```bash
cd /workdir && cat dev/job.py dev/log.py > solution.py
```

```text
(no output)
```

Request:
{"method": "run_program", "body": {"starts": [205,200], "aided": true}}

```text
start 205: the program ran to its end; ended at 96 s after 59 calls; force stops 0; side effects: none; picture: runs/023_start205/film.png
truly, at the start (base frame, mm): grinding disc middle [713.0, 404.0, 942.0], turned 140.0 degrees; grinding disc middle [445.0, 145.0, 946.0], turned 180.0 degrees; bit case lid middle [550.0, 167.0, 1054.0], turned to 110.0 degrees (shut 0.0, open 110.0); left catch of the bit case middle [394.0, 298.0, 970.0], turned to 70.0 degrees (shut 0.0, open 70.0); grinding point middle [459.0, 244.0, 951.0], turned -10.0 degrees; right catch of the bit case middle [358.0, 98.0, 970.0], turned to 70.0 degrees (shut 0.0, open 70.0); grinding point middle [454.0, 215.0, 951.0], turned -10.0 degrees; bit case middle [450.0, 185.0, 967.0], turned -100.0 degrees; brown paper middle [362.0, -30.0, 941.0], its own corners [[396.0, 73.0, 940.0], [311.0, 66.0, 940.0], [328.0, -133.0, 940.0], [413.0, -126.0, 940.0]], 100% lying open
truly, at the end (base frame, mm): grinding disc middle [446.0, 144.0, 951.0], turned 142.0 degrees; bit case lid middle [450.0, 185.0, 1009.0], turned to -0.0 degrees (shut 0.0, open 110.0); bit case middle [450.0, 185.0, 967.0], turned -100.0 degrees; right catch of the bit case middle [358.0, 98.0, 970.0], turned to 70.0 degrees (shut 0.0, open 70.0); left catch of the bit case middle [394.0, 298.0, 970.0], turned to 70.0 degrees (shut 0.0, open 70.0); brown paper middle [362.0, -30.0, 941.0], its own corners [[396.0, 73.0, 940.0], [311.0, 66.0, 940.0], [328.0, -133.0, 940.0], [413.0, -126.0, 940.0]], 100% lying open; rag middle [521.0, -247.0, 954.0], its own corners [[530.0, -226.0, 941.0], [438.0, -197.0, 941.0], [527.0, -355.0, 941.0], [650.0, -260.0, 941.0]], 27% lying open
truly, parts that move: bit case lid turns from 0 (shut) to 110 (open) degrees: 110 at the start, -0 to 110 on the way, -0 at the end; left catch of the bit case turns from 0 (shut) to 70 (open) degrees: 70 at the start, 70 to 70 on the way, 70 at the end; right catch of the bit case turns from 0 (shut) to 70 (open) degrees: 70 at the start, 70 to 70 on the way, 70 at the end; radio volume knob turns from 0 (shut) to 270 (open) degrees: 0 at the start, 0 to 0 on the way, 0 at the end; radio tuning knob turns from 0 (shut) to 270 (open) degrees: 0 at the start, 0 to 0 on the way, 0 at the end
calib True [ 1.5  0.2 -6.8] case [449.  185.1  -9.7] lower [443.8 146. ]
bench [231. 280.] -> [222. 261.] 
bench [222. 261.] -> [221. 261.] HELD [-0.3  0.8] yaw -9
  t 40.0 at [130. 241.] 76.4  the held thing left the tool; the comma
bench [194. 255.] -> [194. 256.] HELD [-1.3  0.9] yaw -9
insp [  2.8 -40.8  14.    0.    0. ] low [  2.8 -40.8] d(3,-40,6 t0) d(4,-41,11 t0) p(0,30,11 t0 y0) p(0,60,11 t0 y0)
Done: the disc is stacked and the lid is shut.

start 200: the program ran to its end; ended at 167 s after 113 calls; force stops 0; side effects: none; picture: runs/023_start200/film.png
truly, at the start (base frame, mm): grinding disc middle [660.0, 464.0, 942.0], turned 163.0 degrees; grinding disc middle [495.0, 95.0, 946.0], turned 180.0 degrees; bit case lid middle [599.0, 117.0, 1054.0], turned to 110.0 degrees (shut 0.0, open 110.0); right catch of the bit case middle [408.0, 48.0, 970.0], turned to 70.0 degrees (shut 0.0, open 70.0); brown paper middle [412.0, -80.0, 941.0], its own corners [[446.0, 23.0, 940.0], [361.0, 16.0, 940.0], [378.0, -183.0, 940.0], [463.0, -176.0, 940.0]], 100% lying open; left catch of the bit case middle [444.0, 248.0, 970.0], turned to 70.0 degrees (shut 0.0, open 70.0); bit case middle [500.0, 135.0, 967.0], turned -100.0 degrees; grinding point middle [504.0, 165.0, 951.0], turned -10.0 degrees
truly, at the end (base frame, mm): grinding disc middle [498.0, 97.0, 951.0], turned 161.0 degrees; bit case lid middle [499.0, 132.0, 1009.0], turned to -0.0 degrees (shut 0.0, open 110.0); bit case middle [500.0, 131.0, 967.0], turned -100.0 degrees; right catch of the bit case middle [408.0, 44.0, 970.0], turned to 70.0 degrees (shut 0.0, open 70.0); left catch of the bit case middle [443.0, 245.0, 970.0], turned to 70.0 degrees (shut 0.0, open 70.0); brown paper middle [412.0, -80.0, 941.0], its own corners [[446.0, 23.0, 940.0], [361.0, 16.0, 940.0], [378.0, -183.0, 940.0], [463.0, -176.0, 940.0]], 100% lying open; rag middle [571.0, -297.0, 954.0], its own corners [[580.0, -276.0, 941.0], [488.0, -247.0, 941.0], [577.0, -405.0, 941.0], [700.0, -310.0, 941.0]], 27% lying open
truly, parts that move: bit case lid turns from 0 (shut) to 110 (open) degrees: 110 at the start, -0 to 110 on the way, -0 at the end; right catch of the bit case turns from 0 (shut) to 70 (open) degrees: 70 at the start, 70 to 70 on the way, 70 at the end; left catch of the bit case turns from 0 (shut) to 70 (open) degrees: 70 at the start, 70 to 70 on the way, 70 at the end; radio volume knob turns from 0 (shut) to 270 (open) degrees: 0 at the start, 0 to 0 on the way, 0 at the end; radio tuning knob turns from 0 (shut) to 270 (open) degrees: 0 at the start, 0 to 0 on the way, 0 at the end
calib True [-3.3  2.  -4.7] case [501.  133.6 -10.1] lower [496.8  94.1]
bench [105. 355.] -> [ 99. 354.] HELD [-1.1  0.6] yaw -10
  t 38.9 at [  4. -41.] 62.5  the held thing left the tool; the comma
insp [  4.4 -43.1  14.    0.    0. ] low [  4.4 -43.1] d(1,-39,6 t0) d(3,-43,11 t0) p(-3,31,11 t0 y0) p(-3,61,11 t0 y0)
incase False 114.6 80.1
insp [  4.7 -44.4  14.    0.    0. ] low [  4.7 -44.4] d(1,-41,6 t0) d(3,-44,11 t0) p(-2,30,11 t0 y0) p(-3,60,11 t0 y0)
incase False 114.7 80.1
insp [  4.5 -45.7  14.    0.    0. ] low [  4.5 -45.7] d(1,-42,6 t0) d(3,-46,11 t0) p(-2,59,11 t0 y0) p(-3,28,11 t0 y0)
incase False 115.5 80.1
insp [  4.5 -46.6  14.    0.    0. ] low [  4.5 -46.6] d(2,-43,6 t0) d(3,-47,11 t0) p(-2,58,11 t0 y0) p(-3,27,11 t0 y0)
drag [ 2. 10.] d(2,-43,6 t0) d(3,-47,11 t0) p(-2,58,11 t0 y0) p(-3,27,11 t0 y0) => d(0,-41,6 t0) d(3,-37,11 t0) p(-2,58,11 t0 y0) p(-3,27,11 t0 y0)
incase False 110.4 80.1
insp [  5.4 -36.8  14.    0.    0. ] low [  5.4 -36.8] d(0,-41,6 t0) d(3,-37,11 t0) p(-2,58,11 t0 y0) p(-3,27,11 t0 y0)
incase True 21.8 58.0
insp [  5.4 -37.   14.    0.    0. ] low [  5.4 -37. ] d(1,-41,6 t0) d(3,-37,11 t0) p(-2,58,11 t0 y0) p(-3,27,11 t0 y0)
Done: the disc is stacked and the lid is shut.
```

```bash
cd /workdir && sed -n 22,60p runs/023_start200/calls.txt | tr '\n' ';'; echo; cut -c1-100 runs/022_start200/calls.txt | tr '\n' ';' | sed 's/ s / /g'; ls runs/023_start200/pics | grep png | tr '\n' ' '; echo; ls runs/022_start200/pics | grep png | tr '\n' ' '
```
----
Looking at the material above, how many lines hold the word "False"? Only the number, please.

4